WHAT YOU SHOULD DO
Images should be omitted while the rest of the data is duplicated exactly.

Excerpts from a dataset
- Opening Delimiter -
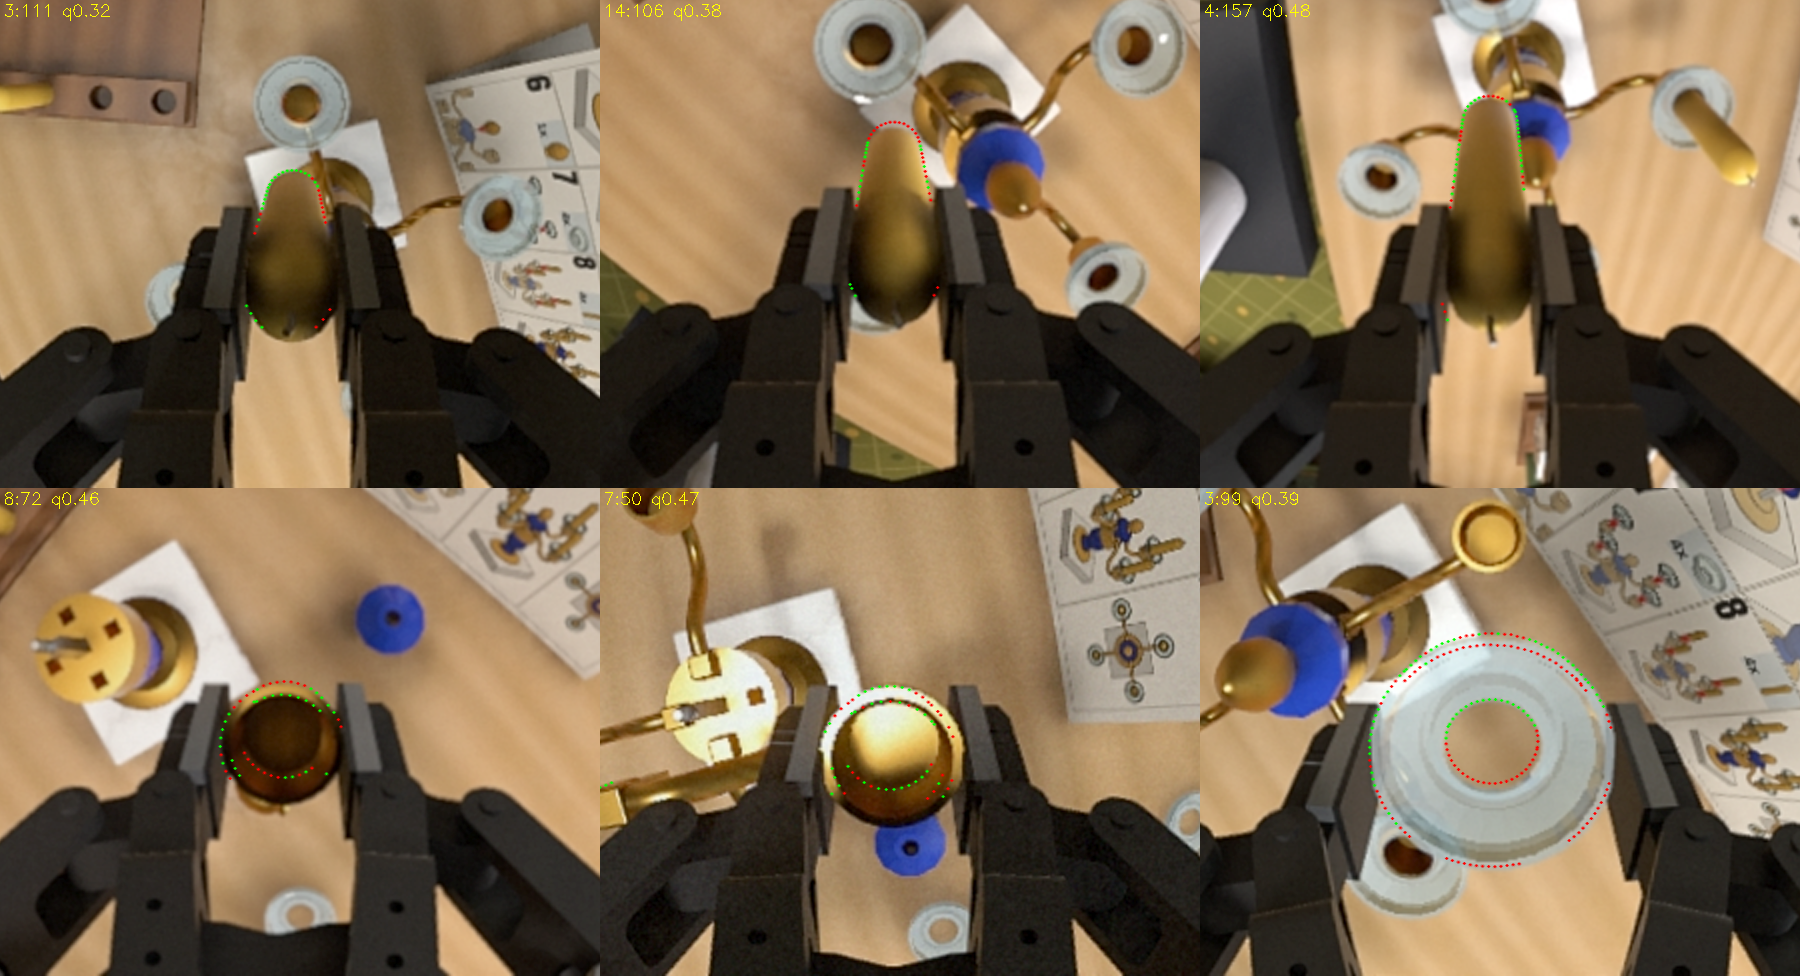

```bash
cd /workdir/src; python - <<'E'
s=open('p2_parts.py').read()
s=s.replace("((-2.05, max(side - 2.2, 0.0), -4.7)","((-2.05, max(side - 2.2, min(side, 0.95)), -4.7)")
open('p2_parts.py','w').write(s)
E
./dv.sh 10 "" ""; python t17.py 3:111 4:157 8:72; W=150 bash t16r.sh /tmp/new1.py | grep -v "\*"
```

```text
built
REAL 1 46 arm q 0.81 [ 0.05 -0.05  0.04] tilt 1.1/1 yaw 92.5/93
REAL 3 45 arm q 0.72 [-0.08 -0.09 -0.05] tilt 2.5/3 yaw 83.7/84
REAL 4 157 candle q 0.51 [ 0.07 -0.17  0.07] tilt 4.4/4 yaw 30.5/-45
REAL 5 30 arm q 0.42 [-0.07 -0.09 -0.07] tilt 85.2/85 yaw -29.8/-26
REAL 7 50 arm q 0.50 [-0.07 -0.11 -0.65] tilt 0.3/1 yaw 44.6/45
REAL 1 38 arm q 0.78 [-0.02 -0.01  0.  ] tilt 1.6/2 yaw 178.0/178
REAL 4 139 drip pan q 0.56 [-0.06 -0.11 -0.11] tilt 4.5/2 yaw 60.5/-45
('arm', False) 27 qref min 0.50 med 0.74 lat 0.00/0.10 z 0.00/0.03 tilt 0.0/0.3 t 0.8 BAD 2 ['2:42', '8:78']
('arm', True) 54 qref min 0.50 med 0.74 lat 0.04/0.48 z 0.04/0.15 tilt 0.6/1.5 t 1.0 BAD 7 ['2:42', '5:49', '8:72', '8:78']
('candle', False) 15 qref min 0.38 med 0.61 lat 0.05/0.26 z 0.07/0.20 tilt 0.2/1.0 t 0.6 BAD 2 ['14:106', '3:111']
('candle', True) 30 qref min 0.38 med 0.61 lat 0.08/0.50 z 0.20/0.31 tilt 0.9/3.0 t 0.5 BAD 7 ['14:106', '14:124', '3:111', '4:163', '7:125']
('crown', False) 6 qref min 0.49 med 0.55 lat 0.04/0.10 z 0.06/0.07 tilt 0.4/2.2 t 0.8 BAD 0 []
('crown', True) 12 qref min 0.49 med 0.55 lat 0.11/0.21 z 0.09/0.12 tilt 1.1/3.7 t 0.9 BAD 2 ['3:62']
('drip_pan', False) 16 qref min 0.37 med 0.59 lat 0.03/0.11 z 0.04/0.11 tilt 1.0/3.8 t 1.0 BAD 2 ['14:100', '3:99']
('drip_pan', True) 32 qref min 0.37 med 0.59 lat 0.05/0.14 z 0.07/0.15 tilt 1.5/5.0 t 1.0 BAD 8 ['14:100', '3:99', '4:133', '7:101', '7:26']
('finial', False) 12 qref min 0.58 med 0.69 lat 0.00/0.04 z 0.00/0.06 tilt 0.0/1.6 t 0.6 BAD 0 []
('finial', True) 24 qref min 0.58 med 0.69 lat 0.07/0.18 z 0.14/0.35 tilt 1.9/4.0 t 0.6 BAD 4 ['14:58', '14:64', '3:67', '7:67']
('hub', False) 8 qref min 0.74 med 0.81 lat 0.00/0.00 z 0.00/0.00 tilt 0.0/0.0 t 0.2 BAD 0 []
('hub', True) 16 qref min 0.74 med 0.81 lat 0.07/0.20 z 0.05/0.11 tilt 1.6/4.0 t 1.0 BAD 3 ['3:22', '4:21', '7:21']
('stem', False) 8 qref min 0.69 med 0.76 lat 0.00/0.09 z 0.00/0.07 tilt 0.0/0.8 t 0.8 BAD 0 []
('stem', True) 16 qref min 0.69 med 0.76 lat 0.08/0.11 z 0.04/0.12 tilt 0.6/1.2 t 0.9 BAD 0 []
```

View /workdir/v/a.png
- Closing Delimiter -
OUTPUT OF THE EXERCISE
```bash
cd /workdir/src; python - <<'E'
s=open('p2_parts.py').read()
s=s.replace("((-2.05, max(side - 2.2, 0.0), -4.7)","((-2.05, max(side - 2.2, min(side, 0.95)), -4.7)")
open('p2_parts.py','w').write(s)
E
./dv.sh 10 "" ""; python t17.py 3:111 4:157 8:72; W=150 bash t16r.sh /tmp/new1.py | grep -v "\*"
```

```text
built
REAL 1 46 arm q 0.81 [ 0.05 -0.05  0.04] tilt 1.1/1 yaw 92.5/93
REAL 3 45 arm q 0.72 [-0.08 -0.09 -0.05] tilt 2.5/3 yaw 83.7/84
REAL 4 157 candle q 0.51 [ 0.07 -0.17  0.07] tilt 4.4/4 yaw 30.5/-45
REAL 5 30 arm q 0.42 [-0.07 -0.09 -0.07] tilt 85.2/85 yaw -29.8/-26
REAL 7 50 arm q 0.50 [-0.07 -0.11 -0.65] tilt 0.3/1 yaw 44.6/45
REAL 1 38 arm q 0.78 [-0.02 -0.01  0.  ] tilt 1.6/2 yaw 178.0/178
REAL 4 139 drip pan q 0.56 [-0.06 -0.11 -0.11] tilt 4.5/2 yaw 60.5/-45
('arm', False) 27 qref min 0.50 med 0.74 lat 0.00/0.10 z 0.00/0.03 tilt 0.0/0.3 t 0.8 BAD 2 ['2:42', '8:78']
('arm', True) 54 qref min 0.50 med 0.74 lat 0.04/0.48 z 0.04/0.15 tilt 0.6/1.5 t 1.0 BAD 7 ['2:42', '5:49', '8:72', '8:78']
('candle', False) 15 qref min 0.38 med 0.61 lat 0.05/0.26 z 0.07/0.20 tilt 0.2/1.0 t 0.6 BAD 2 ['14:106', '3:111']
('candle', True) 30 qref min 0.38 med 0.61 lat 0.08/0.50 z 0.20/0.31 tilt 0.9/3.0 t 0.5 BAD 7 ['14:106', '14:124', '3:111', '4:163', '7:125']
('crown', False) 6 qref min 0.49 med 0.55 lat 0.04/0.10 z 0.06/0.07 tilt 0.4/2.2 t 0.8 BAD 0 []
('crown', True) 12 qref min 0.49 med 0.55 lat 0.11/0.21 z 0.09/0.12 tilt 1.1/3.7 t 0.9 BAD 2 ['3:62']
('drip_pan', False) 16 qref min 0.37 med 0.59 lat 0.03/0.11 z 0.04/0.11 tilt 1.0/3.8 t 1.0 BAD 2 ['14:100', '3:99']
('drip_pan', True) 32 qref min 0.37 med 0.59 lat 0.05/0.14 z 0.07/0.15 tilt 1.5/5.0 t 1.0 BAD 8 ['14:100', '3:99', '4:133', '7:101', '7:26']
('finial', False) 12 qref min 0.58 med 0.69 lat 0.00/0.04 z 0.00/0.06 tilt 0.0/1.6 t 0.6 BAD 0 []
('finial', True) 24 qref min 0.58 med 0.69 lat 0.07/0.18 z 0.14/0.35 tilt 1.9/4.0 t 0.6 BAD 4 ['14:58', '14:64', '3:67', '7:67']
('hub', False) 8 qref min 0.74 med 0.81 lat 0.00/0.00 z 0.00/0.00 tilt 0.0/0.0 t 0.2 BAD 0 []
('hub', True) 16 qref min 0.74 med 0.81 lat 0.07/0.20 z 0.05/0.11 tilt 1.6/4.0 t 1.0 BAD 3 ['3:22', '4:21', '7:21']
('stem', False) 8 qref min 0.69 med 0.76 lat 0.00/0.09 z 0.00/0.07 tilt 0.0/0.8 t 0.8 BAD 0 []
('stem', True) 16 qref min 0.69 med 0.76 lat 0.08/0.11 z 0.04/0.12 tilt 0.6/1.2 t 0.9 BAD 0 []
```

View /workdir/v/a.png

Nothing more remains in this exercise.